3. Why a Company Contracts Review Matters. Even if a business has operated well with its current third-party contract forms, future company investors or buyers will definitely do a “deep dive” into their legal and business details and potential issues. Those details may either relate to legal compliance issues or to contract terms that are unfavorable to the business. These terms might include the term and termination, the parties’ respective payment and other obligations, exclusive dealing, noncompete, confidentiality and other covenants, indemnification and even legal remedies (including boring or “boilerplate” terms relating to governing law, legal fees and where litigation can be commenced). To the extent a company can change or re-negotiate any unfavorable third-party contracts prior to raising capital or selling the business, substantial additional value may be realized.
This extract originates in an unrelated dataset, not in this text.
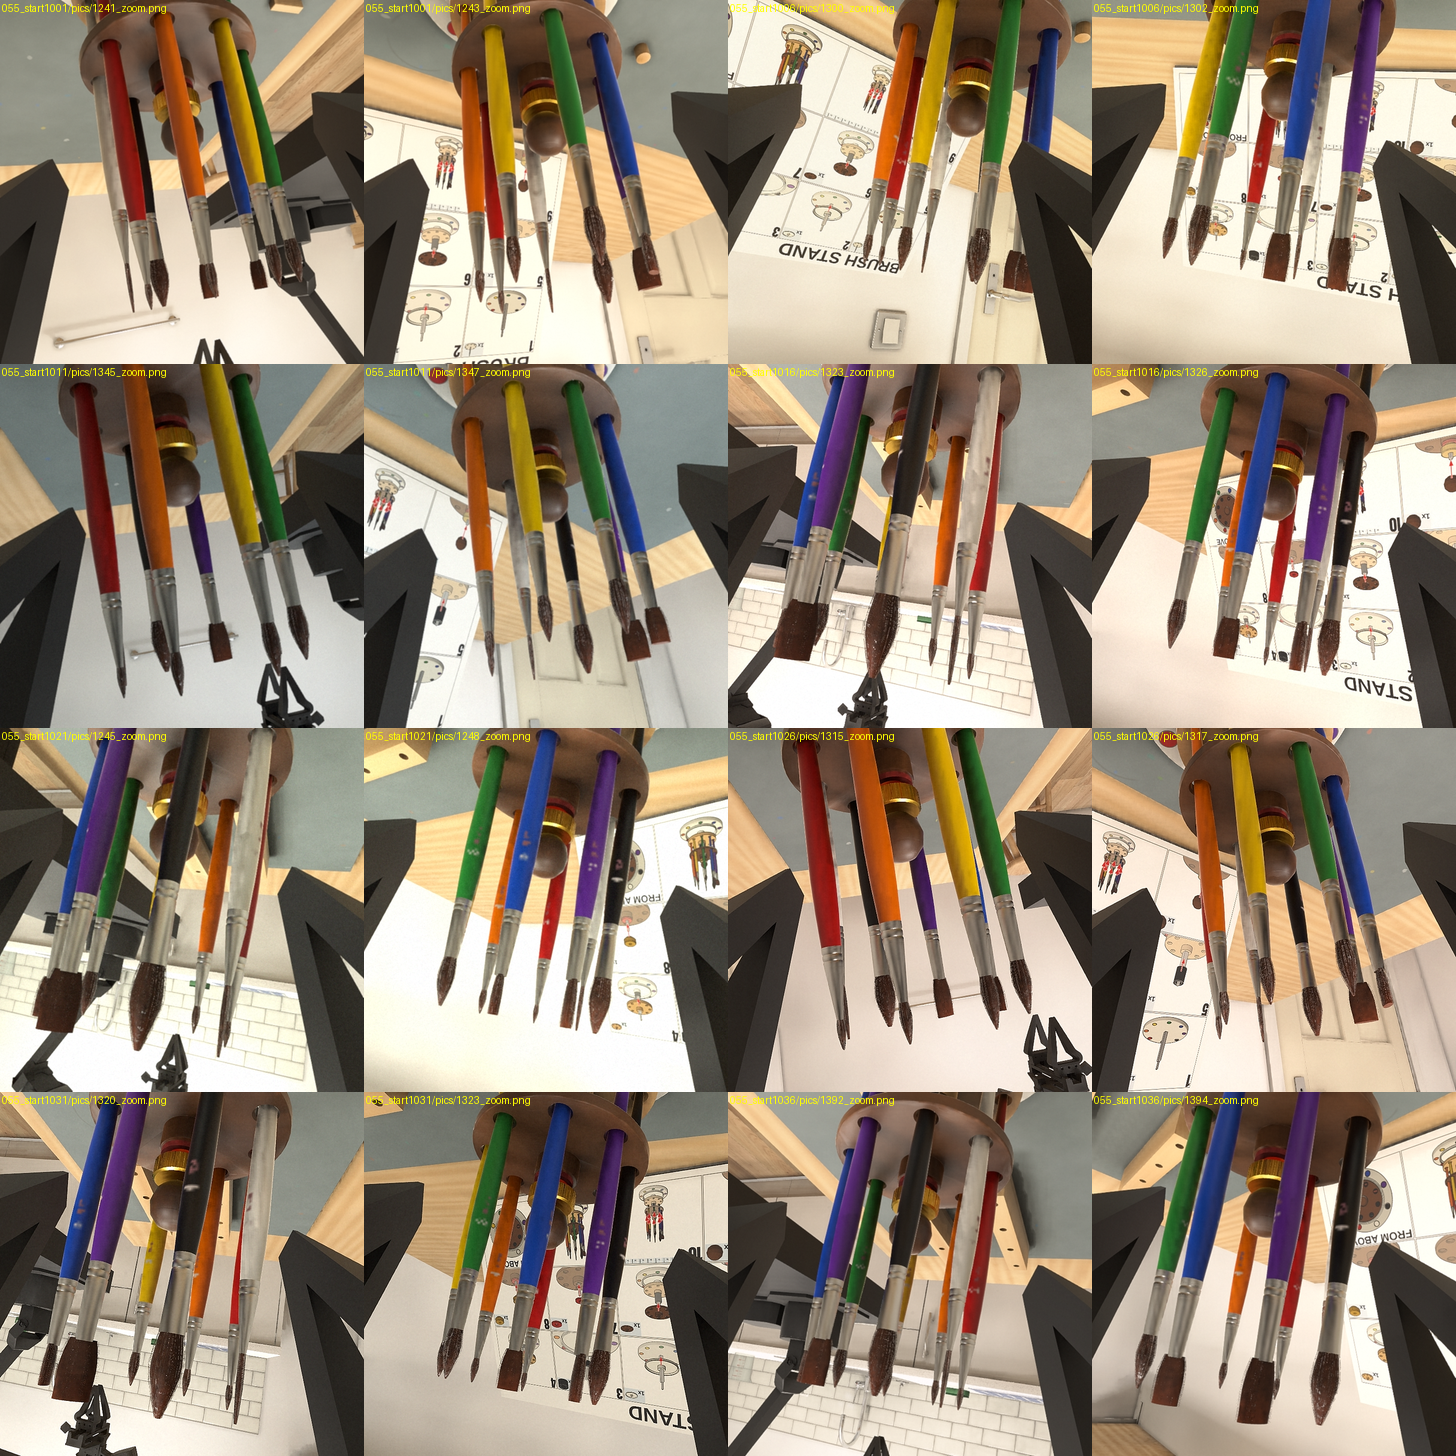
Mitigating a business’ perceived risks is the fastest and easiest way to improve its valuation multiple, and vendor, customer and other third-party relationships and contracts are a critical area of mitigating risk and improving the company’s perceived value.

4. How to Assess a Company’s Contracts. Seller “self” or “reverse” due diligence should include a review of its standard and more significant third-party contracts. This review might be done by in-house counsel, outside counsel, or other industry professional advisors. The review will not only identify risk factors that will certainly be considered by an investor or buyer, but it may reveal opportunities to re-negotiate existing contracts and improve contract forms going forward. This is about both business (customer “stickiness”, renewals, cost containment, and pricing) and legal issues, both of which should lead to company value enhancement.

5. A Side Note on Software and Technology Services Contracts. Some business models rely entirely on software licensing or technology services, and many traditional businesses have supplemented their core business with software and technology services, or even outsourced research and development, supply, sales, distribution and manufacturing management services. These services often involve contracts governing the licensing and ownership of software and other intellectual property, technical specifications, maintenance and service-level and other obligations, not to mention liability limitations, indemnification and obligations around data privacy and security. Suffice it to say that, whether software licensing or technology services are a company’s core business or an add-on product or solution, special attention needs to be paid to these contracts to mitigate company risk and protect company intellectual property.

Take-Away: Don’t Take Your “Old” Contracts for Granted

A large portion of any investor’s or buyer’s due diligence of any company will focus on vendor, supplier, customer and other third-party contracts, including leases, licenses, and any contracts containing restrictive covenants, exclusive dealing and extraordinary obligations or liability exposure. Reviewing all of these contracts, anticipating investor or buyer concerns, and considering changes to improve their terms will go a long way to mitigating a company’s perceived business and legal risk and enhancing its valuation multiple and ultimate valuation in a capital raise or sale.